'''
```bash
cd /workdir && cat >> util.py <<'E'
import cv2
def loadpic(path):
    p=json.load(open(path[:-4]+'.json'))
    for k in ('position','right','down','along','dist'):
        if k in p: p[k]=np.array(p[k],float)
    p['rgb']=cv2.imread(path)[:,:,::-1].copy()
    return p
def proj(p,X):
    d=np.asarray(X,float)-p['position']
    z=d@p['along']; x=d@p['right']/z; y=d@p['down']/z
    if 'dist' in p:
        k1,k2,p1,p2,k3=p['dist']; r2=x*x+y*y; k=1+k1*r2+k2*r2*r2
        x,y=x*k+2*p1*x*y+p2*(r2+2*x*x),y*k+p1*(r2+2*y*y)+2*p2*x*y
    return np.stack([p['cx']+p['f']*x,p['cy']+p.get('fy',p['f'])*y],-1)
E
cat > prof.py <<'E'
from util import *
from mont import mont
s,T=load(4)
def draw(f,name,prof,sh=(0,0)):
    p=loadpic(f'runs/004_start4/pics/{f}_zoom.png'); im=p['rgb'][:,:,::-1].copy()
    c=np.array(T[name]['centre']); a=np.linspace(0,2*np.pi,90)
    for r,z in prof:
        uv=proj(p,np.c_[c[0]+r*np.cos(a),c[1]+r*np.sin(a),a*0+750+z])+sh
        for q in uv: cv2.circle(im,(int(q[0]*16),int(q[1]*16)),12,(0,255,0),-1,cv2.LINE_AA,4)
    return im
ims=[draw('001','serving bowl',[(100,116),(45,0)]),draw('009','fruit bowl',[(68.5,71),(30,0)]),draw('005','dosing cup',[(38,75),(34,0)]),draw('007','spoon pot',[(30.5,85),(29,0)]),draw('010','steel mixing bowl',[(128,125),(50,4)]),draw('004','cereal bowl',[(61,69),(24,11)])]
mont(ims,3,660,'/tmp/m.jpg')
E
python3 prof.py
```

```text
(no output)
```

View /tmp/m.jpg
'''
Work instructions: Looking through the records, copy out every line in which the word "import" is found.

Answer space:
import cv2
from util import *
from mont import mont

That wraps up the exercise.